Le président de la République s’est-il immiscé personnellement dans une affaire judiciaire ? L’exécutif a été accusé le 23 juin d’attenter à la séparation des pouvoirs après la mise au jour d’une note d’Emmanuel Macron dédouanant son bras droit Alexis Kohler alors qu’il était visé en 2019 par une enquête pour prise illégale d’intérêt.
Dans cette attestation, dont l’association anti-corruption Anticor a récemment fait état et qui a été publiée mardi par Mediapart, le chef de l’État assure que M. Kohler n’est jamais intervenu, au moment où il était son directeur de cabinet à Bercy, dans des dossiers liés à l’armateur italo-suisse MSC avec lequel il entretenait d’étroits liens professionnels et familiaux. C’est parce qu’il était soupçonné d’avoir dissimulé ces liens que le parquet national financier (PNF) avait alors ouvert une enquête le 4 juin 2018 pour prise illégale d’intérêts.
« En aucun cas, le président de la République, qui est le garant de l’indépendance de la justice, n’intervient dans le cours d’une procédure judiciaire engagée », a martelé mercredi 24 juin la porte-parole du gouvernement, Sibeth Ndiaye. Le chef de l’État « considère que ne pas verser ce document aurait été priver (Alexis Kohler) d’un exercice normal et légitime de ses droits de la défense », a-t-elle expliqué.
« L’avocat de M. Kohler a produit en juillet 2019 dans le cadre de l’enquête préliminaire en cours au parquet national financier et dans l’exercice normal des droits de la défense de son client, des notes des différents supérieurs hiérarchiques auxquels l’intéressé, Alexis Kohler, avait indiqué la situation particulière dans laquelle il était vis-à-vis de MSC », a précisé Mme Ndiaye.
« C’est dans ce cadre (…) qu’Emmanuel Macron a effectué une note factuelle portant sur l’exercice par Alexis Kohler de ses fonctions au sein du ministère de l’Économie », a ajouté la porte-parole en soulignant qu’il l’a fait « ès qualités d’ancien ministre de l’Économie et donc supérieur hiérarchique d’Alexis Kohler », a-t-elle encore fait valoir, en précisant que le courrier a été rédigé sur un document libre, « sans en-tête de la présidence de la République ».
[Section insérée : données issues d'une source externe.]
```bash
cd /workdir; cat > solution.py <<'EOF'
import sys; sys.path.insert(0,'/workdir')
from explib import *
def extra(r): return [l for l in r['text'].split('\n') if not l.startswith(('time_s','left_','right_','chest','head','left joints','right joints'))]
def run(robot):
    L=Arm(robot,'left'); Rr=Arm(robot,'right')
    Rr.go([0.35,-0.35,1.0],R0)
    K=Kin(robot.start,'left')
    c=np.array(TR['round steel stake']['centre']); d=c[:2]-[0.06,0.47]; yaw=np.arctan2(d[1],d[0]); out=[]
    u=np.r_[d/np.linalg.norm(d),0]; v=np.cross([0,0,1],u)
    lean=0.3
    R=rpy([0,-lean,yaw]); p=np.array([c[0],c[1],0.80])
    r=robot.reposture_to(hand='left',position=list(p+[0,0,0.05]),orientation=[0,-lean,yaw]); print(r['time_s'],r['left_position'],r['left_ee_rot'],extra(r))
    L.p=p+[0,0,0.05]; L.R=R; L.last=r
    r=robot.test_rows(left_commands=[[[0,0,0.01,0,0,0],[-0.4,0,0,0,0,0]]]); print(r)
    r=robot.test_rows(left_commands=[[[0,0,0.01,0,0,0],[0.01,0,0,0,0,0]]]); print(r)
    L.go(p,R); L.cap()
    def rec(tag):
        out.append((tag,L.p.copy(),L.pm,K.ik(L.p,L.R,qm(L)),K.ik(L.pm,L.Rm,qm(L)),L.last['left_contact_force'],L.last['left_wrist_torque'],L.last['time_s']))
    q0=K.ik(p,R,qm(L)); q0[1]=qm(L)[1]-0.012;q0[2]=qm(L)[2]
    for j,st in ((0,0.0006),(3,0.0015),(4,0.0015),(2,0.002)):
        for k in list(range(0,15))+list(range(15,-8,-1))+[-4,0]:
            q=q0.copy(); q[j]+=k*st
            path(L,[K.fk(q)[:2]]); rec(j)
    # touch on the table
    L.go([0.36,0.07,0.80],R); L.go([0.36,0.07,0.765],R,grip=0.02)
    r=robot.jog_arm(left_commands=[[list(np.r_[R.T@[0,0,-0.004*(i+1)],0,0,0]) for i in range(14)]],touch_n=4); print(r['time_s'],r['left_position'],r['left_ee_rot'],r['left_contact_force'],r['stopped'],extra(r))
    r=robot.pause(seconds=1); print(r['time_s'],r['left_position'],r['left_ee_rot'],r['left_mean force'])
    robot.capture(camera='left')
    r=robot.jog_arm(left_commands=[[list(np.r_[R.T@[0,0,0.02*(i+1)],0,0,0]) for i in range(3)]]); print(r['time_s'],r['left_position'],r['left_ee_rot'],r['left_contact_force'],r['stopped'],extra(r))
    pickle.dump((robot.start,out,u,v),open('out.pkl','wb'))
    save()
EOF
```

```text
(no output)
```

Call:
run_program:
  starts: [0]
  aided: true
Le député LFI Ugo Bernalicis interpelle la garde des Sceaux
Cette enquête avait été finalement classée sans suite en août 2019 peu après que la note du chef de l’État, adressée initialement à Alexis Kohler, a été envoyée par l’avocat de ce dernier au PNF. Pour expliquer l’abandon des poursuites, les magistrats avaient alors assuré ne pas avoir pu « caractériser les infractions initialement suspectées ».
Évoquant « des faits particulièrement troublants » lors des séances de questions à l’Assemblée, le député LFI Ugo Bernalicis a laissé entendre mardi que les conclusions des enquêteurs s’étaient orientées vers un classement sans suite après la note du chef de l’État et a directement interpellé la garde des Sceaux. « Étiez-vous au courant que le président de la République censé être garant de l’indépendance de l’autorité judiciaire (…) était intervenu directement dans un dossier individuel ?« , a demandé M. Bernalicis alors que le débat sur l’indépendance de la justice a été relancée par des « soupçons » de pression dans l’affaire Fillon.
« Êtes-vous prête à ouvrir une enquête de l’Inspection générale de la justice ? », a-t-il poursuivi. « Votre question englobe plusieurs éléments auxquels il est très difficile ici de répondre en quelques minutes, tant la confusion qui résulte des différents éléments que vous avez amenés rend une réponse claire délicate », a répondu Mme Belloubet, sans s’exprimer directement sur la note de M. Macron.
Anticor dépose plainte
Or, Mediapart a indiqué mardi 23 juin qu’Emmanuel Macron avait à l’époque adressé aux enquêteurs une note dans laquelle il assure que son collaborateur n’est jamais intervenu dans des dossiers liés à MSC du temps de leur passage au ministère de l’Économie.
L’Élysée n’a pas souhaité faire de commentaires. Le PNF et l’avocat de M. Kohler étaient injoignables mardi soir pour commenter ces informations. Mécontent du classement sans suite, Anticor a récemment tenté de relancer l’enquête visant M. Kohler en déposant une plainte avec constitution de partie civile.